Around 2008, Meridian, Idaho producer and multi-instrumentalist Bob Houghton met Boise singer-songwriter Brian Curry, known to those around him as BC. For the next three years, the two worked on Curry's songs and played music together, recording as they went. Houghton captured roughly twenty of Curry's songs as live performances, just vocals and acoustic guitar, the way Curry wrote and played them.
At some point during those years, Houghton asked Curry a simple question: what should happen to the songs if anything ever happened to him? Curry's answer was direct. Do whatever you want with them. Turn them into full songs. Just make sure he got credit for writing them, and get them out there for the world to hear.
When the songs went quiet
Brian Curry died by suicide in 2011. He was 48.
The recordings the two friends had made went quiet for years. They sat on an older hard drive, captured in an earlier version of Pro Tools, a small archive of a writer's voice and the songs he wanted heard. For a long time, Houghton did not open them.

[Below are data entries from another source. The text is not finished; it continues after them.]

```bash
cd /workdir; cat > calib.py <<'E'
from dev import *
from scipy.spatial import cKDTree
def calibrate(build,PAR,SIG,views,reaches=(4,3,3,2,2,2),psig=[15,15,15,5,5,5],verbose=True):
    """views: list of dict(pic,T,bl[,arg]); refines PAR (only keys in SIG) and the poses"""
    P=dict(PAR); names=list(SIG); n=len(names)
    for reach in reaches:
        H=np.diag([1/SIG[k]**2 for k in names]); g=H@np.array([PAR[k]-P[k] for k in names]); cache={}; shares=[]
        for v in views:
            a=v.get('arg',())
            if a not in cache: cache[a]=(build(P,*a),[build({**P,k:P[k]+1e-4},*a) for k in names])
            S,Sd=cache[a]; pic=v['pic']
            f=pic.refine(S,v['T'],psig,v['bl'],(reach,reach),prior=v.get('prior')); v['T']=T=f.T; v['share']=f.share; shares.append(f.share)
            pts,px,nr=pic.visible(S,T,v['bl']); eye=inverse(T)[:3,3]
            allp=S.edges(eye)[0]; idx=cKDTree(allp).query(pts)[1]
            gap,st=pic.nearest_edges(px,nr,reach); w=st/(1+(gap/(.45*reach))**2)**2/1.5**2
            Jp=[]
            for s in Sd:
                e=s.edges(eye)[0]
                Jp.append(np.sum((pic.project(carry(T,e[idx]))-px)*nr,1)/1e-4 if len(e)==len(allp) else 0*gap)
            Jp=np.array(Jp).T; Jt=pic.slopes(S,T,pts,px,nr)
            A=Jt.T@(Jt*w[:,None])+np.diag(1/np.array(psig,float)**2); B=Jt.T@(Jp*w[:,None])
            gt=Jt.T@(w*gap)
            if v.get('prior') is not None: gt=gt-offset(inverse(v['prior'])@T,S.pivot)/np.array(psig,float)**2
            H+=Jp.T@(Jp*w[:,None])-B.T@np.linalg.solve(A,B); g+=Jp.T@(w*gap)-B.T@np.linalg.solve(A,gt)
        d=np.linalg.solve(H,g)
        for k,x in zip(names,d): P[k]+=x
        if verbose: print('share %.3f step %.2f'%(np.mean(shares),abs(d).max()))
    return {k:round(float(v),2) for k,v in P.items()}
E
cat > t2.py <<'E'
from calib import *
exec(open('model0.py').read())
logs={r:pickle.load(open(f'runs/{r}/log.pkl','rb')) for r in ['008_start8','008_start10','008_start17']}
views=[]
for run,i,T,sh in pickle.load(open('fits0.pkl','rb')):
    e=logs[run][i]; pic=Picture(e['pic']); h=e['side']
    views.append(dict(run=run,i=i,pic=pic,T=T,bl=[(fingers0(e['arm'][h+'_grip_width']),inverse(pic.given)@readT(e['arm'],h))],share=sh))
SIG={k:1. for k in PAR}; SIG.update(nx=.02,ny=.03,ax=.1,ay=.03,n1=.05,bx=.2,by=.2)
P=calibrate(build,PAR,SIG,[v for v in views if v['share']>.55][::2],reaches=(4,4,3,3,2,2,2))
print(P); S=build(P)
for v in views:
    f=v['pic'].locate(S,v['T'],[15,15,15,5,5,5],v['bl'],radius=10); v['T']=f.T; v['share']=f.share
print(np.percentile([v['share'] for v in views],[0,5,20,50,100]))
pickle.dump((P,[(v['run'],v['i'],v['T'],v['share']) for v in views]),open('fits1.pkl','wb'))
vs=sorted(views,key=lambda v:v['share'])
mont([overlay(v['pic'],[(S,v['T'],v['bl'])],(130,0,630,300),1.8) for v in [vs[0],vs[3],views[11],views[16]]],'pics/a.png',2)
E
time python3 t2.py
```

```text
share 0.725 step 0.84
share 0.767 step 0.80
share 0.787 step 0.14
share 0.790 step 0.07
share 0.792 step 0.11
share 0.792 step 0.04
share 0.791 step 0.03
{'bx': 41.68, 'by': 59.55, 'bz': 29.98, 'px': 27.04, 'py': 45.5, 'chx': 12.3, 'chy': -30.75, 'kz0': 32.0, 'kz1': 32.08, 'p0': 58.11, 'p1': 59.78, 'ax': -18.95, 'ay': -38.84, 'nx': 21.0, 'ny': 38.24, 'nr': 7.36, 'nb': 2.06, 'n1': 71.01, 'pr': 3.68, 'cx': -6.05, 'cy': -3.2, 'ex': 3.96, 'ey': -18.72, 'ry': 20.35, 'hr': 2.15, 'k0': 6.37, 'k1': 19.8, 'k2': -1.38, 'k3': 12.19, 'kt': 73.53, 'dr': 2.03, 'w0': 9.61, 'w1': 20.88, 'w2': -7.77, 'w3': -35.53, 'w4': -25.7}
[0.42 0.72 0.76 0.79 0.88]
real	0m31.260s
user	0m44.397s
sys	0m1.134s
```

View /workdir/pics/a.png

When he finally did, the technical side of the work turned out to be the easy part. The old session files imported into his current setup without major problems, which is far from guaranteed for recordings that old. The performances were intact. Curry's vocals and acoustic guitar were exactly where he had left them. What remained was the harder, more human task of building around them without getting in their way.
Building the records around a preserved performance
Houghton's approach keeps Curry at the center of every track. Curry is credited as the songwriter, lead vocalist, and acoustic guitarist on all of the songs. Houghton plays the rest of the instruments and adds some backing vocals, with additional backing vocals from Mandi Anderson on a number of the tracks. Recording, production, mixing, and mastering are all Houghton's work.

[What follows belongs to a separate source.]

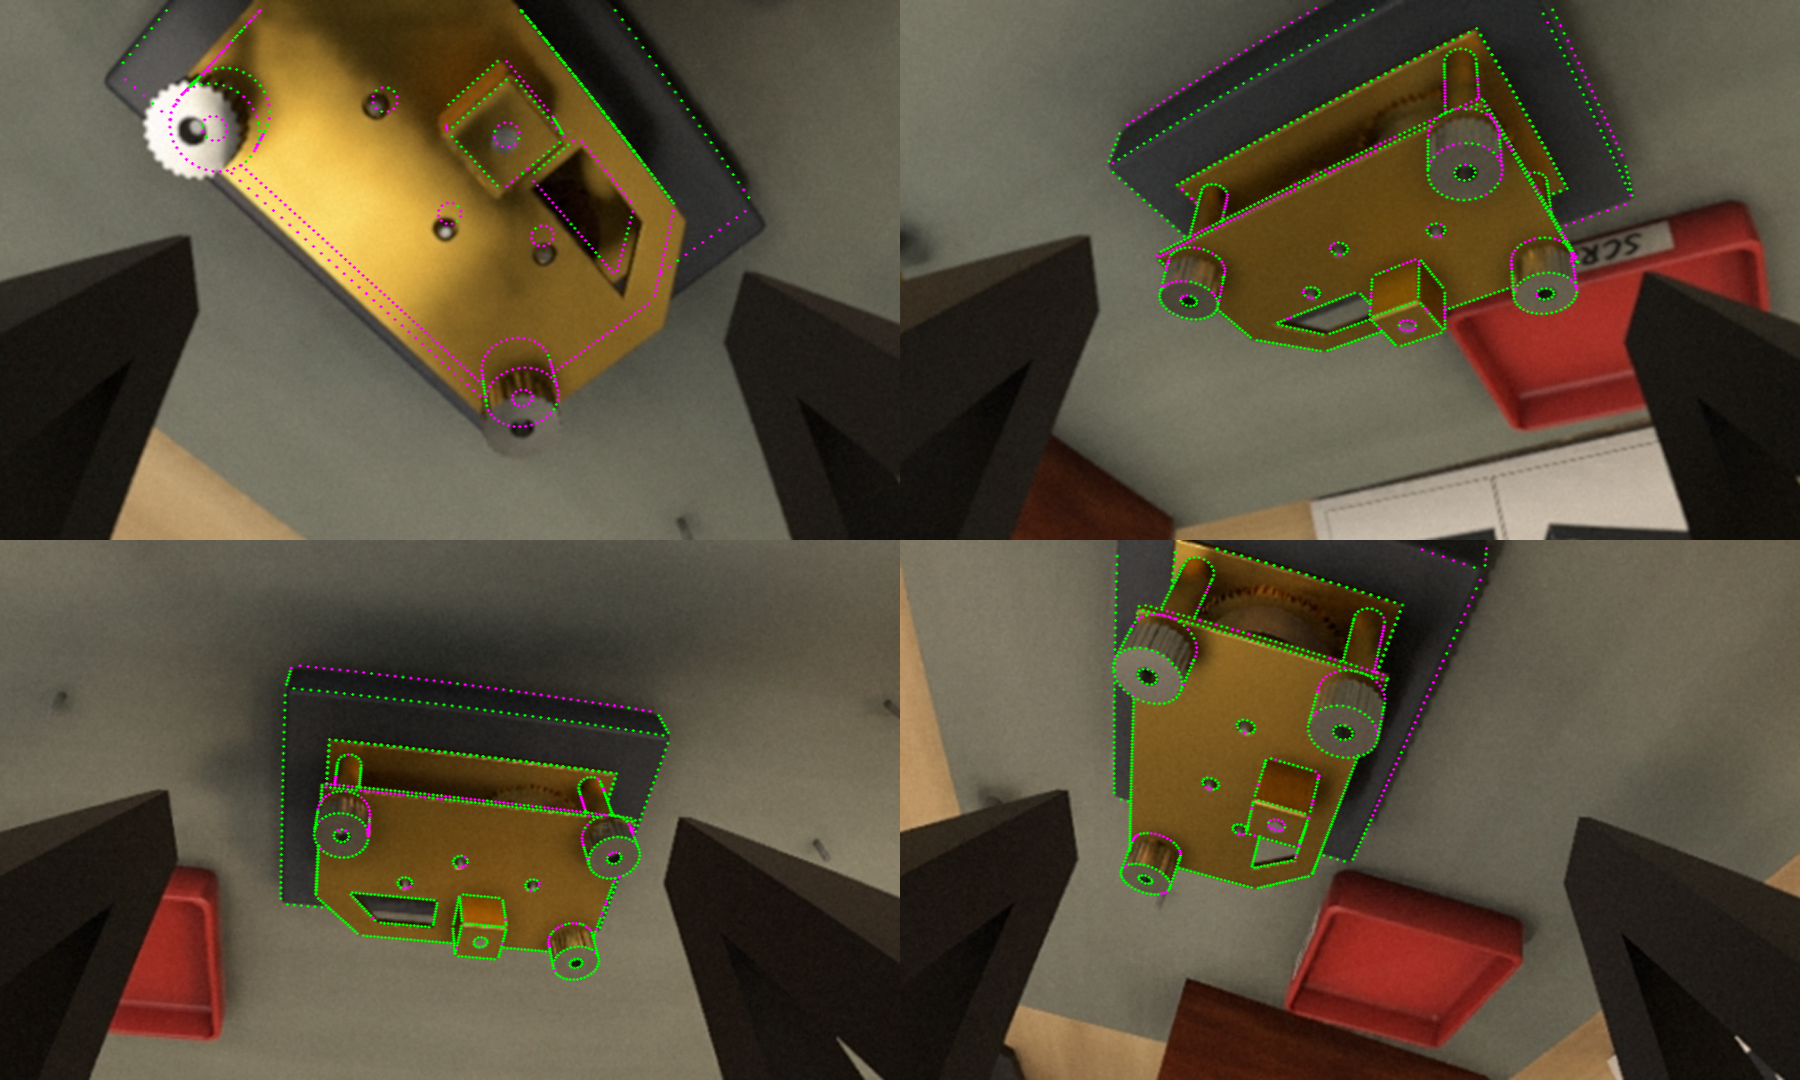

That order of operations matters. Rather than re-cutting the songs, Houghton is producing outward from a fixed core. The lead vocal and the acoustic guitar are the foundation; everything else is arranged to serve them. It is a way of finishing the work that protects the original authorship instead of overwriting it.
It's kind of been like collaborating with a ghost.Bob Houghton, on completing Brian Curry's recordings
Houghton has described the work in exactly those terms. Building a finished record around a voice that cannot answer back changes the producer's job. Every arrangement decision is also a question of trust, a guess at what the writer would have wanted, with only the preserved performance to answer it.
The plan is a nine-song release. Houghton has been completing them one at a time and is finishing the final track now. Several are already public, with more to follow as the productions are done.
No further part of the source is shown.